Mr Kerry, who met Mr Putin at the Kremlin, said the US and Russia share common interests: Stability in the region, not wanting to see extremism grow and hopes for a peaceful transition in Syria.

"It is my hope that today we'll be able to dig into that a little bit and see if we can find some common ground," the secretary said going into the talks.

Mr Putin, through an interpreter, said that he looked forward to working together with US leader on the problems of today. Mr Kerry arrived in Moscow earlier yesterday for the high-level talks with Russia, which is the most powerful ally of Syrian president Bashar Al Assad's regime.

US officials had said that Mr Kerry hoped to change Moscow's thinking on Syria with two new angles: American threats to arm the Syrian rebels and evidence of chemical weapon attacks by the Assad regime.

Israel's willingness to hit Syrian targets it sees as threats to its own existence has complicated the US administration's internal debate over what to do about Syria.

On the weekend, Israeli warplanes targeted what Israel claimed were caches of Iranian missiles bound for Hizbollah, the Lebanon-based terror group. Such weapons would allow Hizbollah to strike Tel Aviv and as far as southern Israel from inside Lebanese territory.

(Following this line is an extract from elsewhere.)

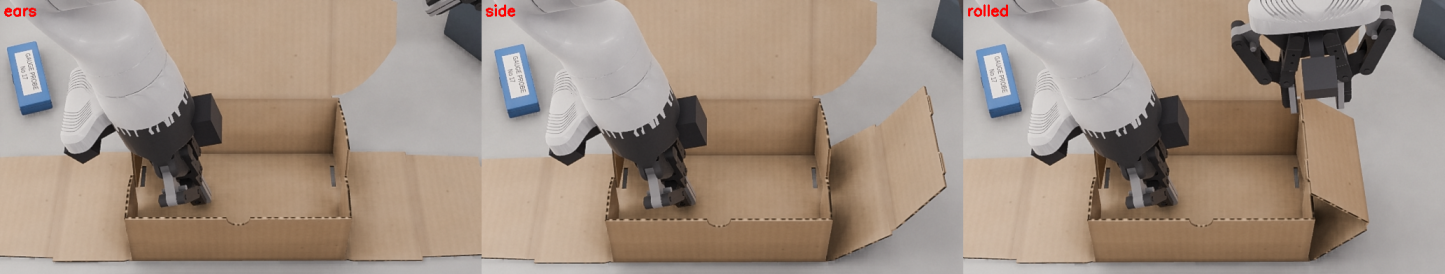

Israel's actions put Damascus and Moscow on notice that the US and its allies may not wait for an international green light to become more actively engaged in the Syrian conflict. The administration said last week it was rethinking its opposition to arming the Syrian rebels or taking other aggressive steps to turn the tide of the two-year-old civil war toward the rebels.

At the same time, Israeli involvement in the war carries risks. Instead of prodding Russia into calling for Mr Al Assad's ouster, it could bring greater Arab sympathy for the leader and prompt deeper involvement from Iran and Hizbollah, actors committed as much to preserving Mr Al Assad as to fighting the Jewish state.

Although Israel hasn't officially acknowledged it carried out the air strikes, Syrian officials on Monday were blaming Israel, calling them a "declaration of war" that would cause the Jewish state to "suffer".

Russia, alongside China, has blocked US-led efforts three times at the United Nations to pressure Mr Al Assad into stepping down and US officials are hoping Syria's behaviour could shift Russia's stance.

"We have consistently, in our conversations with the Russians and others, pointed clearly to Mr Al Assad's behaviour as proof that further support for the regime is not in the interest of the Syrian people or in the interest of the countries that have in the past supported Mr Al Assad," White House spokesman Jay Carney said.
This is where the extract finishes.